By Serap Dogan and Yildiz Tasdelen Erli
ISTANBUL (AA) — Once inflation is brought under control and price stability is achieved, Türkiye’s economy will reach stabilization and relief will only be seen in 2026, the head of private lender Isbank said.
In a statement to Anadolu marking the bank's 100th anniversary, Hakan Aran said that in the first six months of the year, very serious monetary tightening was implemented in Türkiye, as the priority was to ensure price stability and reduce inflation and that the results of the tightening steps are currently being seen.
Noting that the decline in production, demand and employment will deepen, Aran said the stress here also manifested itself in confidence indexes, with the seasonally adjusted real sector confidence index falling below the 100 threshold level for the first time since 2020, indicating deteriorating expectations, and that the deterioration in other confidence indexes (consumer, service sector, retail trade and construction) also continued.
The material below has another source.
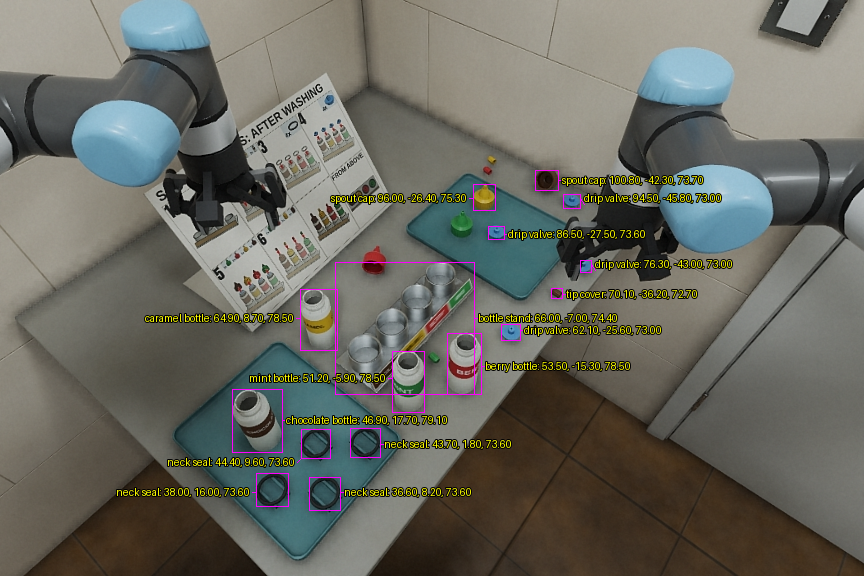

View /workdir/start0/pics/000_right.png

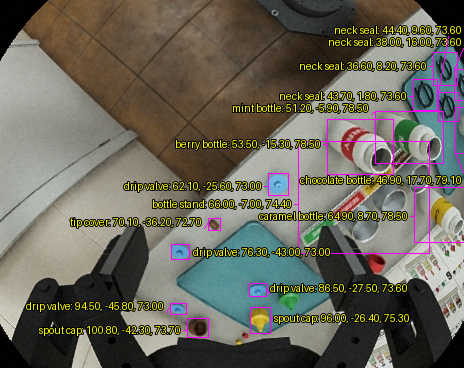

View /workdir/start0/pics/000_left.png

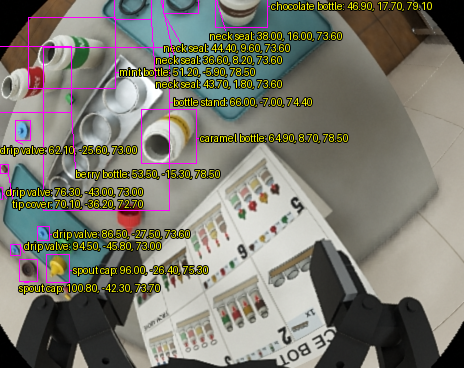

“If our goal is to achieve price stability and reduce inflation, we will also pay the price for this,” he warned.
Saying that he expects economic growth to be around 3.5% this year in Türkiye and that the economy has cooled down as a result, he added: “When we say 'we will fight inflation and bring it under control,’ we need to know that we will experience problems in growth, employment, production and exports.”
Türkiye posted a robust economic expansion of 4.5% in 2023.
“While achieving price stability and paying a price for it, we must address our problems in a multidimensional manner and avoid excesses that would harm our production and export-based economic model. Only in this way can we return to normalcy,” he stressed.
Mentioning the Central Bank’s interest rate decision, he said: “I believe that the Central Bank will not take any action in October but will only signal through verbal and written guidance that it may start to cut interest rates in the following period.”
“I believe that once it is clear that annual inflation and the inflation trend will be permanently shaped below the policy rate level, there will be an opportunity for interest rate cuts of 250 basis points starting in November, and the policy rate can be reduced to 45% by the end of this year and 25% by the end of next year.”
The bank's policy interest rate is at 50% currently.
This, combined with factors such as the control of inflation in Türkiye, the functioning of the economic system and the easing of the burden on the real sector, allows the country to look to 2026 with hope, he noted.
“We expect inflation to fall to around 20% by the end of 2025,” he underlined.
Türkiye's annual inflation rate was at 61.78% in July.
- Isbank
Isbank was established on Aug. 26, 1924 — 100 years ago — with two branches and 37 staff, but now it has 20,000 staff and 1,042 branches, he said.
"There is one thing that has not changed for us since the day we were founded, and that is to carry the same purpose today as our main purpose when we first started our activities: contributing to the growth of the country's economy and increasing employment and welfare," he said.
Aran also noted that Isbank accelerated digitalization steps in the recent period, adding that a new partnership named “Is United Payment Systems Limited” was established in the UK.
Explaining that this cooperation, which started in the UK, continues to develop, he said work for the merger of the Moka Payment Institution, a 100% subsidiary of Isbank, with United Payment Systems in Türkiye has reached the final stage.
He said that this bank, thanks to this merger, will take firm steps towards their goal of becoming a “regional fintech” that will cover an area extending from Central Asia to North Africa and the Middle East, including Azerbaijan, Georgia and the Turkic Republics.
Noting that the bank has already been providing services in Europe for many years through its bank subsidiaries in Germany, Isbank AG, he said that with the new partnerships being established, they are working towards achieving the goal of a digital bank that will primarily cover the UK and the European Union, reflecting the bank's perspective for its future.